The insanity gripping Israel seems to have moved beyond our morals . . . many Israelis believe that as long as we do not practice systematic mass murder, our place in heaven is secure. Every time some Palestinian or Scandinavian fool yells “Holocaust!,” we respond in an angry huff: This is a holocaust? So a few people were killed, 200, 300, some very young, some very old. Does anyone see gas chambers or crematoria?

These are not idle questions. Nor cynical. Not long after Sharon's failed attempt to stop the suicide bombers of Hamas and Islamic Jihad, on 27 April 2002, Palestinian gunmen broke into an illegal Jewish settlement built on Arab land at Adora on the Palestinian West Bank. Five-year-old Danielle Shefi was shot in her bedroom along with her mother and two brothers. Danielle was killed, her mother survived. Up the road, Katya Greenberg and her husband, Vladimir, were sprayed with bullets as they lay in bed. In the little girl's bedroom, there were smears of blood and three bullet holes just above Danielle's bed. Her mother had been shot as she ran to protect her daughter. In all, four Israelis—including two armed settlers who fought back—were dead, and eight wounded.

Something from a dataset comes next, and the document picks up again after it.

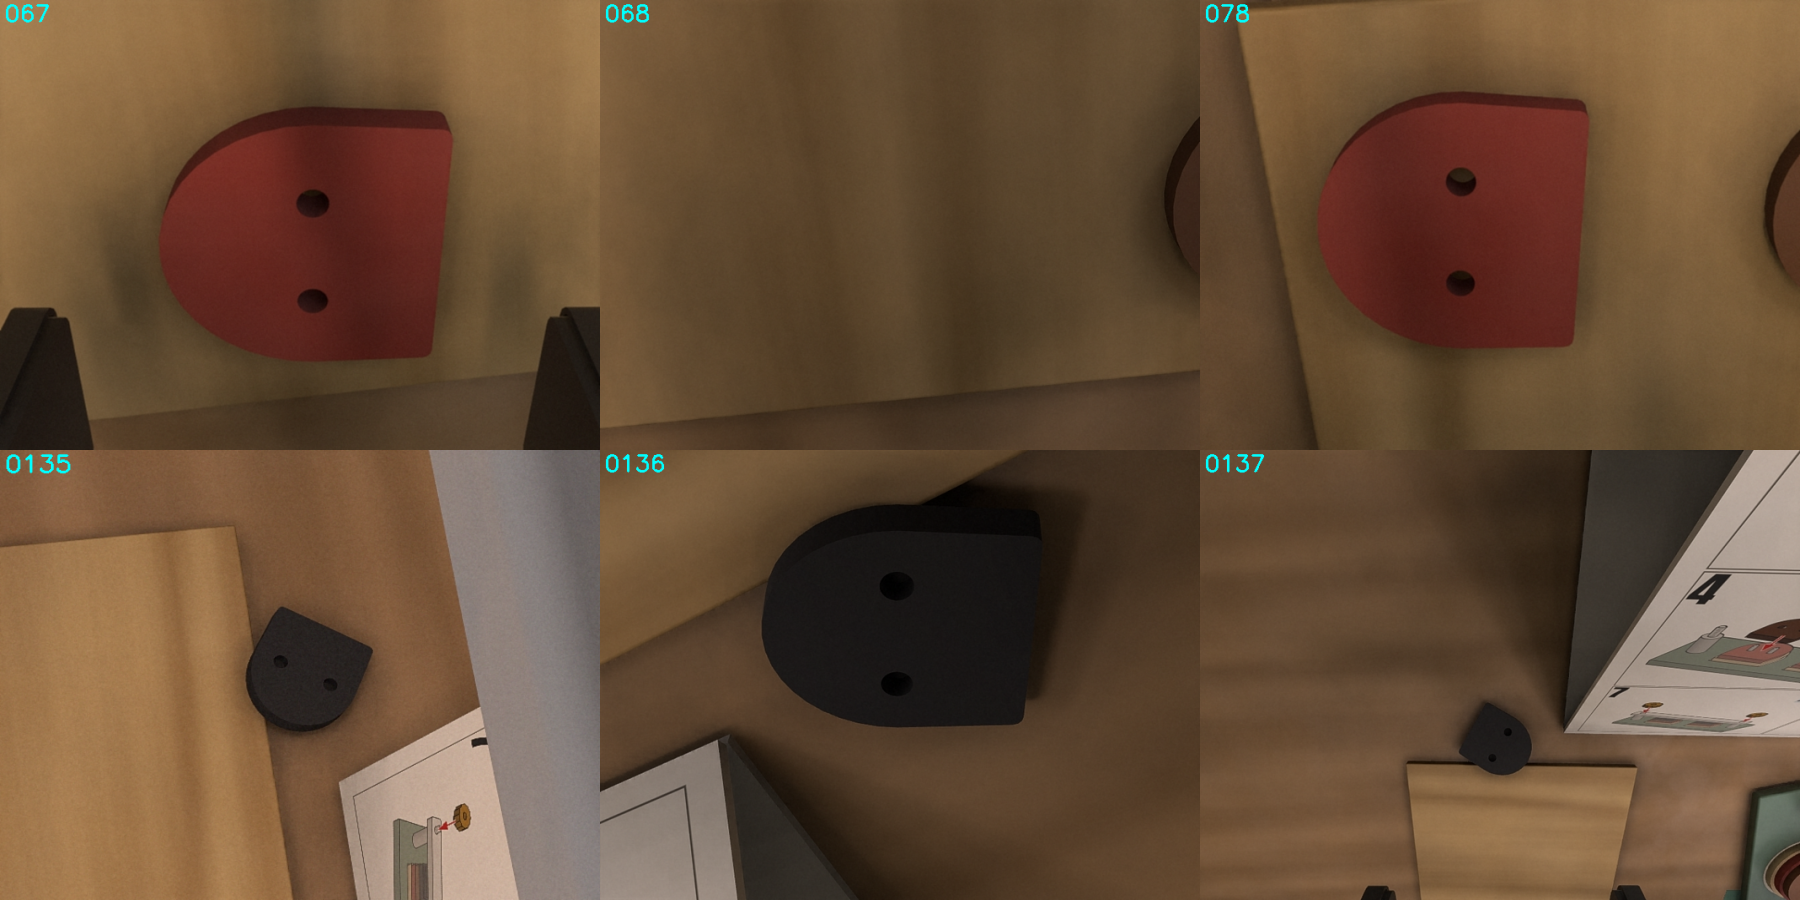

One would have to have a heart of stone not to be moved by the terrible fate of Danielle Shefi. She was only five. But if at least two dozen Palestinians dead in Jenin was not a massacre, how should we describe the four Israelis dead at the Adora settlement? Well, the official Israeli army spokesman, Major Avner Foxman, said of the Adora killings: “For me, now I know what is a massacre. This is a massacre.” The Canadian
National Post
referred to the Palestinian assault as being “barbarous,” a word it never used about the killing of Palestinian civilians. I don't like the mathematics here. Four dead Israelis, including two armed settlers, is a massacre. I'll accept this. But twenty-four Palestinian civilians killed, including a nurse and a paraplegic, is not a massacre. (I am obviously leaving aside the thirty or so armed Palestinians who were also killed in Jenin.) What does this mean? What does it tell us about journalism, about my profession? Does the definition of a bloodbath now depend on the religion or the race of the civilian dead to be qualified as a massacre? No, I didn't call the Jenin killings a massacre. But I should have done.